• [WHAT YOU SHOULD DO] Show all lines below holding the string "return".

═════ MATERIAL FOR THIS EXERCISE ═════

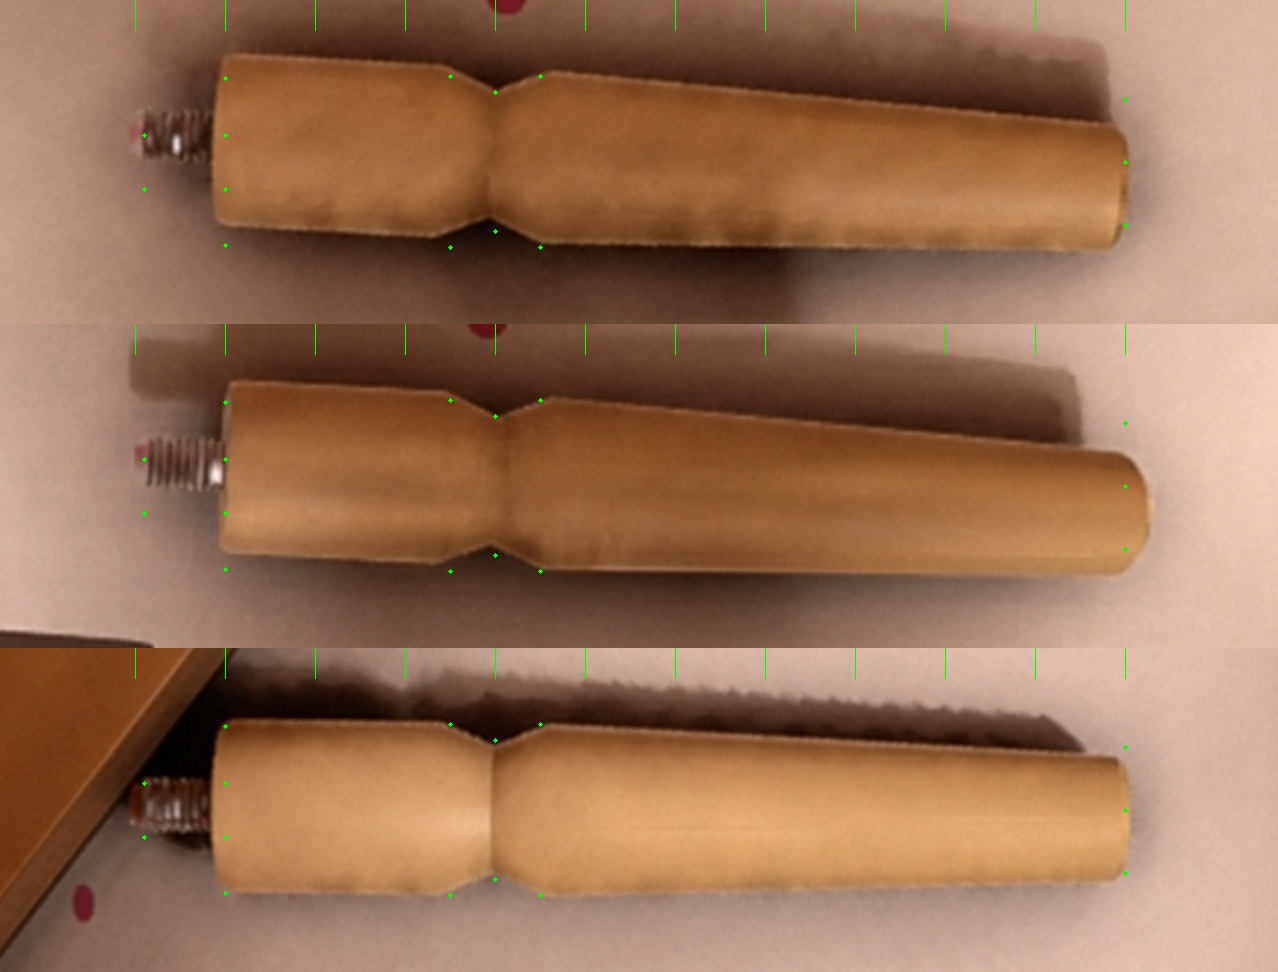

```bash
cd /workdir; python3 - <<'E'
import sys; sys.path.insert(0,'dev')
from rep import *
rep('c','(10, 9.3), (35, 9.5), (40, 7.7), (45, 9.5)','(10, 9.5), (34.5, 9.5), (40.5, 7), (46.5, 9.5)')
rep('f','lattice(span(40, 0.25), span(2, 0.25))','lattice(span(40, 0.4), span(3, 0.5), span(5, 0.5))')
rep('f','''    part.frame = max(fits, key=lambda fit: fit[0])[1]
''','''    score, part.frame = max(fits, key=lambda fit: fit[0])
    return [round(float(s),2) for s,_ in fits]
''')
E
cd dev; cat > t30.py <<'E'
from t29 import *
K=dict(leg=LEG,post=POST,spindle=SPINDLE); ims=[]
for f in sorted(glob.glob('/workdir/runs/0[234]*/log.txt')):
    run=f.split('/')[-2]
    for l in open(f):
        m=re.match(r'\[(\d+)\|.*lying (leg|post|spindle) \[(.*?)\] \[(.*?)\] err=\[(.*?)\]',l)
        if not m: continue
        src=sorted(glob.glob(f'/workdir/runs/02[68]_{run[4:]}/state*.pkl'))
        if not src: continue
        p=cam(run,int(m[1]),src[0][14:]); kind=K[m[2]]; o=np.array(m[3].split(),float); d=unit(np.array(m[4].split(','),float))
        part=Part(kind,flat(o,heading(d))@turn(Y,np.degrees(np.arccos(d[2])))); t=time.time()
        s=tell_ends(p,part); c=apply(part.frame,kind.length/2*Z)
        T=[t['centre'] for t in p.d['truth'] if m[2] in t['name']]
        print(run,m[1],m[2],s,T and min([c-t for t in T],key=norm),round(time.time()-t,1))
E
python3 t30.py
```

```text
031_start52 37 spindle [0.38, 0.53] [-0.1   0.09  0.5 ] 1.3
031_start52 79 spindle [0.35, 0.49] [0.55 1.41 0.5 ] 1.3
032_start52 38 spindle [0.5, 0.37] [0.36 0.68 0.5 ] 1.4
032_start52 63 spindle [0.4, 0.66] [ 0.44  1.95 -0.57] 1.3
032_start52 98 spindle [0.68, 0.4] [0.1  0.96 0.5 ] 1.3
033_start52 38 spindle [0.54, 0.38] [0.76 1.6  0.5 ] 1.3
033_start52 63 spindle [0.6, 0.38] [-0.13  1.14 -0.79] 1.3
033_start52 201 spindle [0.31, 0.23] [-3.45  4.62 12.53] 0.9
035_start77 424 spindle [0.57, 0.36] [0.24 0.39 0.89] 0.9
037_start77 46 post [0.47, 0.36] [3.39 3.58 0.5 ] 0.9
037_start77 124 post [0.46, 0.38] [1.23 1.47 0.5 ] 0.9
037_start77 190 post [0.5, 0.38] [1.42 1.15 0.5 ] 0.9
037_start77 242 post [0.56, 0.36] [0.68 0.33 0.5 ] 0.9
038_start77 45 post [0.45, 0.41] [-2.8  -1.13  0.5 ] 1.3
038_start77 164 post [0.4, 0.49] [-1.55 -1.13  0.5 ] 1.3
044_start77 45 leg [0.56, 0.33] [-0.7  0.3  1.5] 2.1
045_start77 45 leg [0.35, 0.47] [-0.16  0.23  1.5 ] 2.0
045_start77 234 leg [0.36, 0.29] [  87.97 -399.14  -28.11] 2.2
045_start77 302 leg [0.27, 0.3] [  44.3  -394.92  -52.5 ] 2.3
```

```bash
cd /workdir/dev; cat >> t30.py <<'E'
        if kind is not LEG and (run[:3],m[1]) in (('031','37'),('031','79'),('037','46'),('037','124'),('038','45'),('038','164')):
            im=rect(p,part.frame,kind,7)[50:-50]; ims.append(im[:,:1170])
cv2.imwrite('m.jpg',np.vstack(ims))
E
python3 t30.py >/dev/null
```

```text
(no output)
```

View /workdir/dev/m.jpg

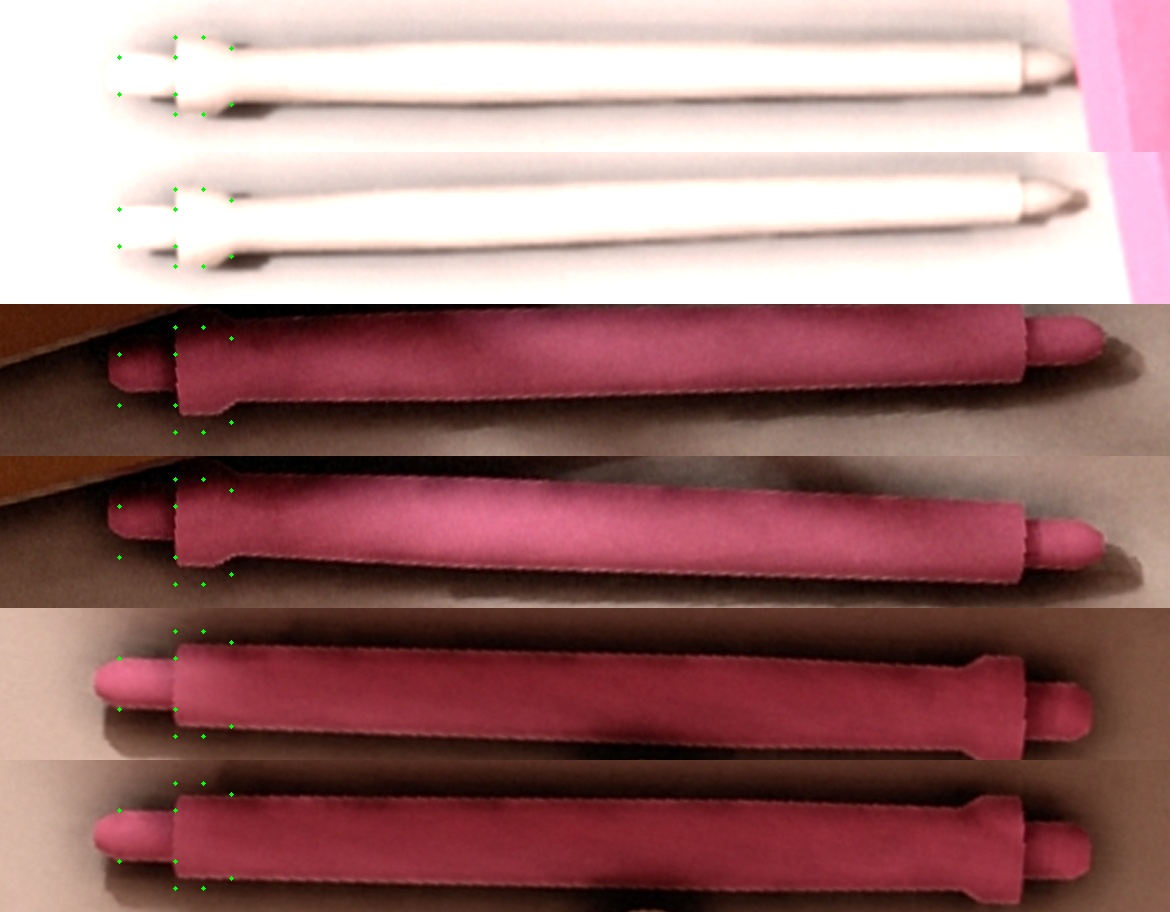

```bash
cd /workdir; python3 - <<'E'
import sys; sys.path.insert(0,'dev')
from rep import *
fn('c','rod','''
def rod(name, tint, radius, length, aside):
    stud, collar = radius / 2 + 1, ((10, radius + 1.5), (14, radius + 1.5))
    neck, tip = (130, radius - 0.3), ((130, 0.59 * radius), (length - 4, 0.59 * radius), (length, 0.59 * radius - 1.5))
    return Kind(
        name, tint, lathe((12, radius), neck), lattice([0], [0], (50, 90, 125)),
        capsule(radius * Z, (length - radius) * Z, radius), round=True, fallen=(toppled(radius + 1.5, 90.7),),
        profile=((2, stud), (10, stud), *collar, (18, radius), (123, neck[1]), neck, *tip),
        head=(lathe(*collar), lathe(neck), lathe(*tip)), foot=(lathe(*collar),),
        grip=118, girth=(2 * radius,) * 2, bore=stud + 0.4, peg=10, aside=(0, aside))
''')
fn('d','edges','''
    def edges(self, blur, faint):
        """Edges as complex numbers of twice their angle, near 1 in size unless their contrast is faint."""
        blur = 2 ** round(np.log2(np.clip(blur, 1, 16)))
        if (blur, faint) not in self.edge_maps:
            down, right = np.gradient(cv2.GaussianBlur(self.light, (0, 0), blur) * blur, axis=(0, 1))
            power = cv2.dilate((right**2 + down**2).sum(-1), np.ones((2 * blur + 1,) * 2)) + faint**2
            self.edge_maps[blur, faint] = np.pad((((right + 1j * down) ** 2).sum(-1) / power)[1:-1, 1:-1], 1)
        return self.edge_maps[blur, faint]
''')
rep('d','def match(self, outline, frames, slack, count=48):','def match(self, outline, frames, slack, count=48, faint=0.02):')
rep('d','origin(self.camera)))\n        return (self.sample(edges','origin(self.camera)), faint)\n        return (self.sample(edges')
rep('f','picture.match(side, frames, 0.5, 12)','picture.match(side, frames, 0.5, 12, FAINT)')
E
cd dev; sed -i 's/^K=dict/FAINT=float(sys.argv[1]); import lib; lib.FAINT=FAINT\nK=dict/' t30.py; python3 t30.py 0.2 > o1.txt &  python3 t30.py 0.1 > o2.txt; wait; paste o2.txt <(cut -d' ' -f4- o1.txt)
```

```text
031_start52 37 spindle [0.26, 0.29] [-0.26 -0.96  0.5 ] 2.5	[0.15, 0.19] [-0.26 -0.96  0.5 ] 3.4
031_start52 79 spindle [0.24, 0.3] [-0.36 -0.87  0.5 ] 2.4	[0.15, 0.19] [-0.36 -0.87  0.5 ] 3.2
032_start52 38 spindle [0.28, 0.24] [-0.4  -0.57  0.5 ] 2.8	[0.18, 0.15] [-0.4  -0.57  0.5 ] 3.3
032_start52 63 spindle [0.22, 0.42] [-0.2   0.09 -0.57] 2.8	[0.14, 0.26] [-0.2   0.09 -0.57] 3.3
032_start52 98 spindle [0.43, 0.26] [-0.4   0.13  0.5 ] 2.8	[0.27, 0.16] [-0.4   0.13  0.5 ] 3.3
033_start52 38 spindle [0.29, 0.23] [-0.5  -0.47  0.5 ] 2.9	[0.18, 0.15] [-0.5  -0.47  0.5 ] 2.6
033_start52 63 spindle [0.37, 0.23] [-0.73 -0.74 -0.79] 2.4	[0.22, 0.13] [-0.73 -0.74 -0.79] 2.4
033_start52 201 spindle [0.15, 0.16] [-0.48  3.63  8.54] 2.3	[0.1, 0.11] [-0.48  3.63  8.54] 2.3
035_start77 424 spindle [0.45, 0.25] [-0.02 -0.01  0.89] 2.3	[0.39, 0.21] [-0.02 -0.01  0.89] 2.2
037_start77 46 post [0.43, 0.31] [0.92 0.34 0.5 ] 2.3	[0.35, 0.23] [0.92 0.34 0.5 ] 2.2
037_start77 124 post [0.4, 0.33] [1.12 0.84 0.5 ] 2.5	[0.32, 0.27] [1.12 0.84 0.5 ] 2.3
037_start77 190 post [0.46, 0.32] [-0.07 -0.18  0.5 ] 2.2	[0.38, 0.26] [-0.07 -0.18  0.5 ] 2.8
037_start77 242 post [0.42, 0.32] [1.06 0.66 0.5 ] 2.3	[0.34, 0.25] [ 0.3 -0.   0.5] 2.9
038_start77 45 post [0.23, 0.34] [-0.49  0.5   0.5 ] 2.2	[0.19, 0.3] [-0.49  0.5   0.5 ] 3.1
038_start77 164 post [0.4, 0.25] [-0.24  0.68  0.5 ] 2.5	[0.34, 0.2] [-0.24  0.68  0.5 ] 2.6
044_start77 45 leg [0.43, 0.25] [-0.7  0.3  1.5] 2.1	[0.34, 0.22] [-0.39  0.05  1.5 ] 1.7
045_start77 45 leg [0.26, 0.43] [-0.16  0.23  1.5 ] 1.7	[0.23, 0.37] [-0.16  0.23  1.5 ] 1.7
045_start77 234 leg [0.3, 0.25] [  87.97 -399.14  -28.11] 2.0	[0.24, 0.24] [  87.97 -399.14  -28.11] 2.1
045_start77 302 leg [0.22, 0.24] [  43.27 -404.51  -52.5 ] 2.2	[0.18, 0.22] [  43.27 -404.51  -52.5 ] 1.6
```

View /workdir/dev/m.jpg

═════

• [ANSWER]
    return [round(float(s),2) for s,_ in fits]
    return Kind(
        return self.edge_maps[blur, faint]
rep('d','origin(self.camera)))\n        return (self.sample(edges','origin(self.camera)), faint)\n        return (self.sample(edges')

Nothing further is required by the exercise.